Others started reposting sme11a__’s Reel, which had over 195,000 likes on Instagram, to TikTok that month. The meme, which had been largely contained to Instagram, began taking off on the competing platform. On TikTok, the tag #mulchgang has over 49 million views, and tag #mulchmaxxing has over 20 million views. TikToks about the meme’s apparent obscurity and bizarre premise further propelled its popularity. 

Under a video about struggling to explain the meme to those who aren’t chronically online, TikTok user bisouchuu commented, “i am mulchmaxxing on microplastic 24/7 but i keep mentioning it to my non soilpilled friends.” 

“This message makes me feel like a Victorian child when I read it,” another user replied to bisouchuu. 

Some have questioned whether mulch posts could be dogwhistles for hate groups. It’s understandable that viewers would be suspicious of coded language in memes, given the history of white supremacy groups adopting seemingly innocuous imagery as symbols of their ideology. The white nationalist campaign to claim Pepe the Frog as the face of racist extremism jaded us all against anything online that should be wholesome.
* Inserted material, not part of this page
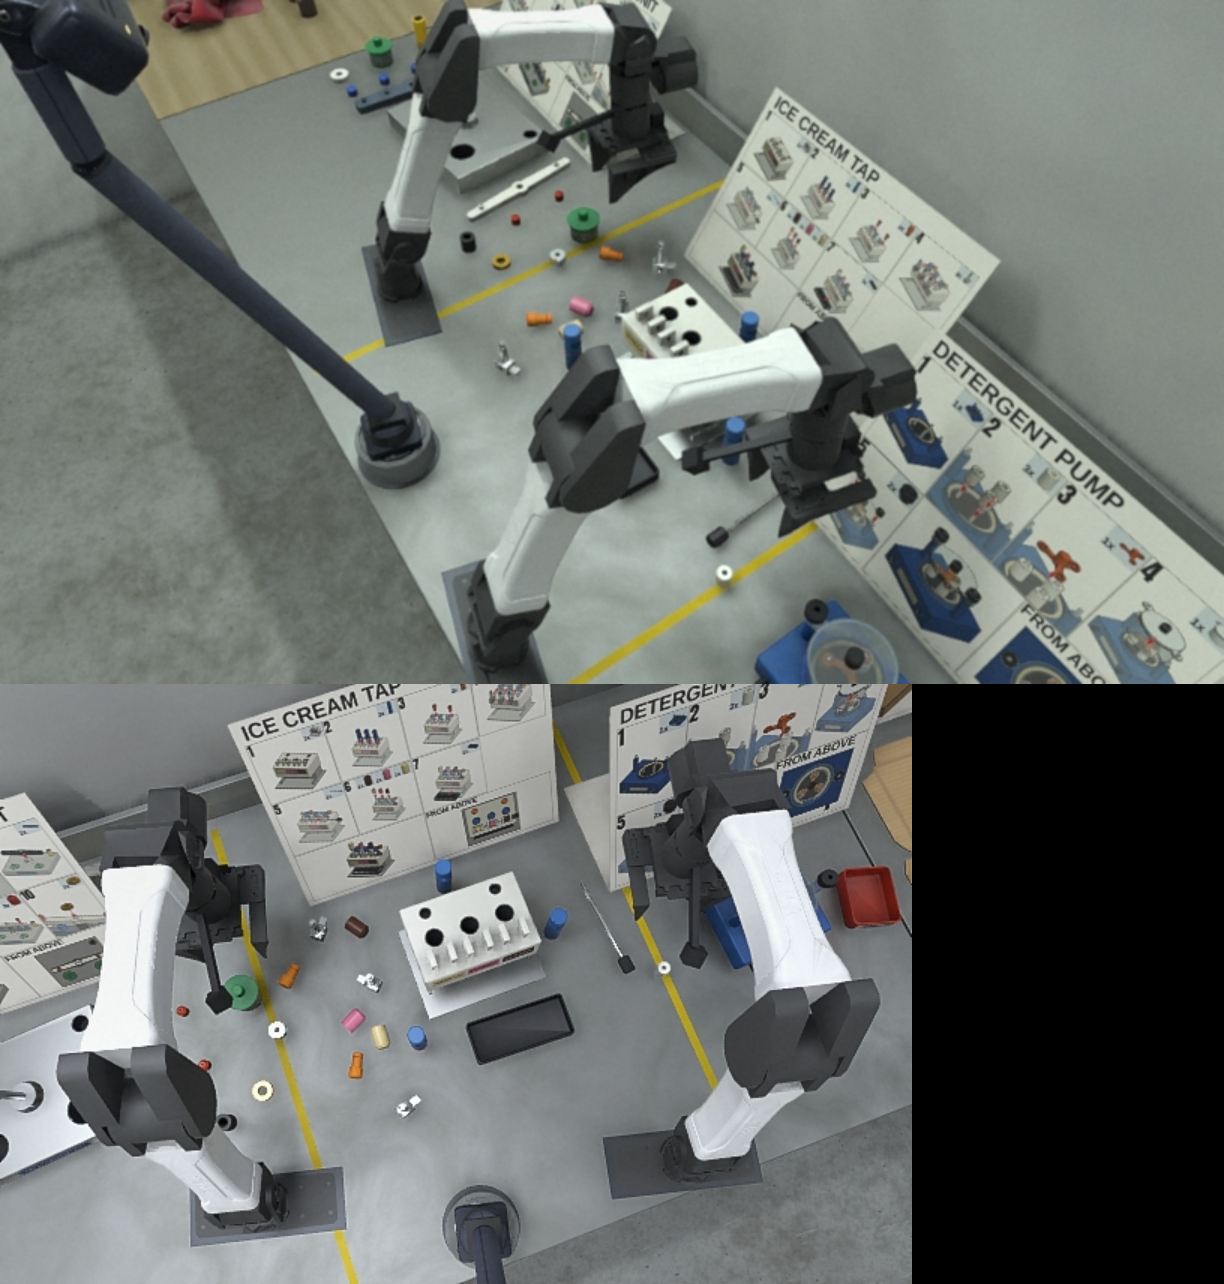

An Instagram user asked sme11a__ to reassure them that mulch gang isn’t a “n@z1” or “NFT cult” in the comments of a recent Reel.

“im not any of those things, mulch gang is just funny dogs eat dirt,” sme11a__ replied.

Mulchposting has all the markers of meme humor mischaracterized as “Gen Z culture,” which is really just Very Online humor. It’s absurd, and it’s easy to replicate, and there’s space for the joke to evolve. Internet absurdism is cyclical in nature, and mulch posts have been preceded by years of shitposting.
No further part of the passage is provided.